Streamlining microsurgical procedures: a phantom trial of an artificial intelligence-driven robotic microscope assistant

Abstract

Objective: Surgical microscopes are essential in microsurgery for magnification, focus, and illumination. However, surgeons must frequently adjust the microscope manually-typically via a handgrip or mouth switch-to maintain a well-centered view that ensures clear visibility of the operative field and surrounding anatomy. These frequent adjustments can disrupt surgical workflow, increase cognitive load, and divert surgeons' focus from their surgical task. To address these challenges, the authors introduced and evaluated a novel robotic assistance system that leverages AI to automatically detect the surgical area of interest by localizing surgical instrument tips and robotically recentering the microscope's field of view.

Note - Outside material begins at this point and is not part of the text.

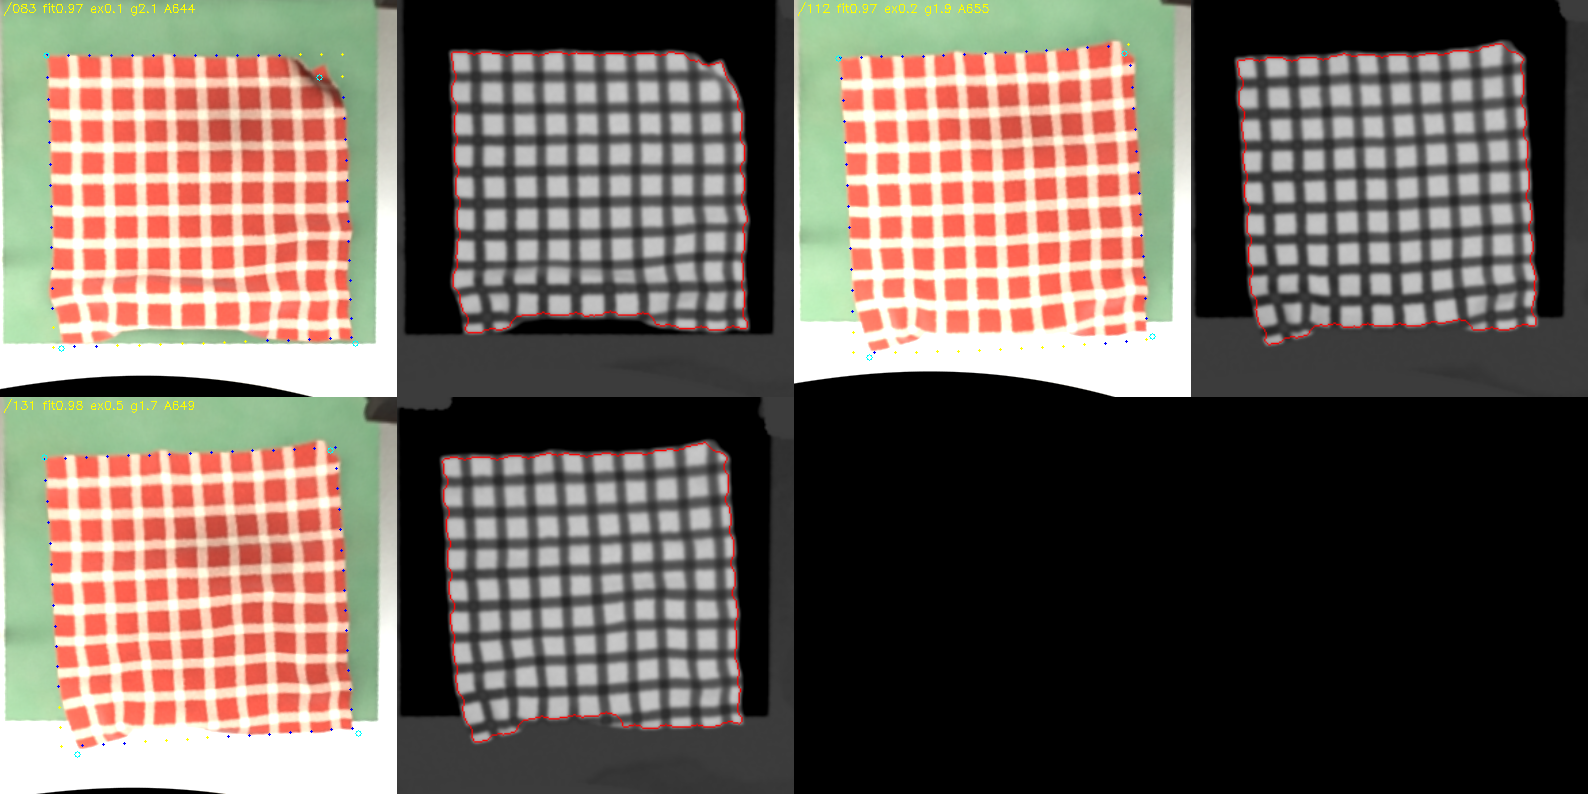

Methods: This preclinical user study with 19 neurosurgeons compared the robotic assistance system with state-of-the-art microscope controls, i.e., a handgrip and mouth switch. Participants engaged in a custom-designed microsurgical scenario involving a phantom-based anastomosis requiring frequent microscope adjustments. Task load related to microscope handling was assessed using the National Aeronautics and Space Administration Task Load Index questionnaire, and efficiency and workflow compatibility were analyzed based on suturing time and interruption frequency. To evaluate the effectiveness of the robotic assistance system in maintaining a centered view, heat maps that visualize the areas where surgeons operated with their instrument tips were computed.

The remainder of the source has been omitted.